Jack and his party did not at once come across him. They found enough to amuse them at the lower end of the room—the more as to the barrister the great and little with whom he rubbed shoulders were all one. Strange to say, he did not discern any great difference even in their dress! With Daintry hanging on his arm and Kate at his side he was content, until, turning suddenly in the thick of the crowd to speak to the elder girl, he saw her face turn crimson. At the same moment she bowed slightly to some one behind him. He looked round quickly, with a sharp jealous pang at his heart, to see who had called forth this show of emotion, and found himself face to face with the rector.

Lindo had looked forward to this meeting; he had prepared himself for it; and yet, occurring in this way, it shook him out of his self-possession. He colored almost as deeply as the girl had, and, though he held out his hand with scarcely a perceptible pause, the action was nervous and jerky. “By Jove! is it you, Jack?” he exclaimed, his tone a mixture of old cordiality and new antagonism. “How do you do, Miss Bonamy?” and he held out his hand to the girl also, who just touched it with her fingers and drew back. “It is pleasant to see your cousin’s face again,” he went on more glibly, yet clearly not at his ease even now. “I was sorry that I was not in last night when he called.”

“Yes, I was sorry to miss you,” Jack answered slowly, his eyes on his friend’s face. He could not quite understand matters. The girl’s embarrassment had been almost a revelation to him, and yet it flashed across his mind now that the cause of it might have been only the quarrel between her father and the rector. The same thing might account for Lindo’s shy, ungenial manner. And yet—and yet he could not quite understand it, and, whether he would or no, his face grew hard. “You heard I had looked in?” he added.

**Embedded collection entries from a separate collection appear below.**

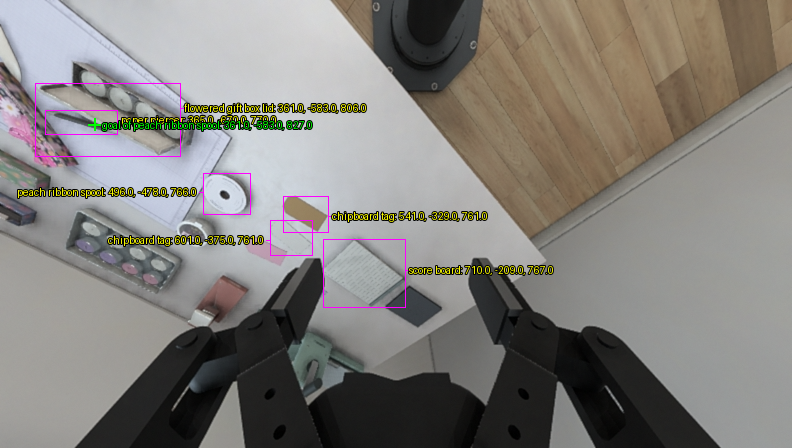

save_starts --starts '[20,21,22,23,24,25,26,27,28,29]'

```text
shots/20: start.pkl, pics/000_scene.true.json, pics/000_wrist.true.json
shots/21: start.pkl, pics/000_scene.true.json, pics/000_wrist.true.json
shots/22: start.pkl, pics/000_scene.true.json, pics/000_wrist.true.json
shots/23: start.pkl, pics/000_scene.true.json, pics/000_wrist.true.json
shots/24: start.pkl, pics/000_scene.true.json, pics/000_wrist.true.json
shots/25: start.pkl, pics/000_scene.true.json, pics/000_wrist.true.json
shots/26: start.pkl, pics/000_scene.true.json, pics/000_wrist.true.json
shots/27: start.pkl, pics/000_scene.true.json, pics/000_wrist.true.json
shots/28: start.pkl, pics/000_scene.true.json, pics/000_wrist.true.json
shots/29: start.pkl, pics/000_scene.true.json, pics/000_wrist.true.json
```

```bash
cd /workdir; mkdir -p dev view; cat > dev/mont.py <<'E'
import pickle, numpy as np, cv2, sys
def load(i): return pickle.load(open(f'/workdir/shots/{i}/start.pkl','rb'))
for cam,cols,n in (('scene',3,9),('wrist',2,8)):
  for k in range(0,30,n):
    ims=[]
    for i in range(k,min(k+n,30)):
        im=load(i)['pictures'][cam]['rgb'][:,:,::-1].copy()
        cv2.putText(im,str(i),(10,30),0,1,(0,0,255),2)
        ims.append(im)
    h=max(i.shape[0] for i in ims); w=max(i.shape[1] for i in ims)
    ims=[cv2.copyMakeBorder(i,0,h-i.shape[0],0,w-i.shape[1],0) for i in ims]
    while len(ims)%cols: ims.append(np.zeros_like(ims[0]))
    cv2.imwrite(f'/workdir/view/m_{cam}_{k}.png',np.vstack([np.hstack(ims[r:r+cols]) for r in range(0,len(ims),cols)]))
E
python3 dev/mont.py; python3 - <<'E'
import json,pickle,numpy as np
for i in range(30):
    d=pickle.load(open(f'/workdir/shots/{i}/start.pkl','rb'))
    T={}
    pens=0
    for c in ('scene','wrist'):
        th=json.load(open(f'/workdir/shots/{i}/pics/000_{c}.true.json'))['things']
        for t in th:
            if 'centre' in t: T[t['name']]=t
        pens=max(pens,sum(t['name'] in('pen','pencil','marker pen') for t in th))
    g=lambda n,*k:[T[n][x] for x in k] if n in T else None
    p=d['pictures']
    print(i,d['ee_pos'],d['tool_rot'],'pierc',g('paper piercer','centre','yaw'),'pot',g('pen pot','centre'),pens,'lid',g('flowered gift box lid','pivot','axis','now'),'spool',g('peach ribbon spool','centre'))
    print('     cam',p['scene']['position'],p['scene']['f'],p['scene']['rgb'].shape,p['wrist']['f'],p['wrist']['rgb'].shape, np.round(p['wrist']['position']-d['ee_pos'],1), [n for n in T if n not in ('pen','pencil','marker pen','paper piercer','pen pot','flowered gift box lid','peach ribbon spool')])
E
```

“Yes; Mrs. Baker told me,” Lindo answered, moving to let some one pass him, and glancing aside to smile a recognition.

“She looks the better for the change, I think.”

“Yes; she gets more fresh air now.”

“It does not seem to have done you much good.”

“No?”

Certainly there was something amiss. These were old, tried college friends, or had been so a few weeks back, and they had nothing more to say to one another than this! The rector’s self-consciousness began to infect the other, sowing in his mind he knew not what suspicions. So that, if ever words of Daintry’s were welcome, they were welcome now. “Jack is going to stay a week,” she said inconsequently, standing on one leg the while with her arm through Jack’s and her big eyes on the rector’s face.

“I am very glad to hear it,” Lindo rejoined. “He will find me at home more than once in the week, I hope.”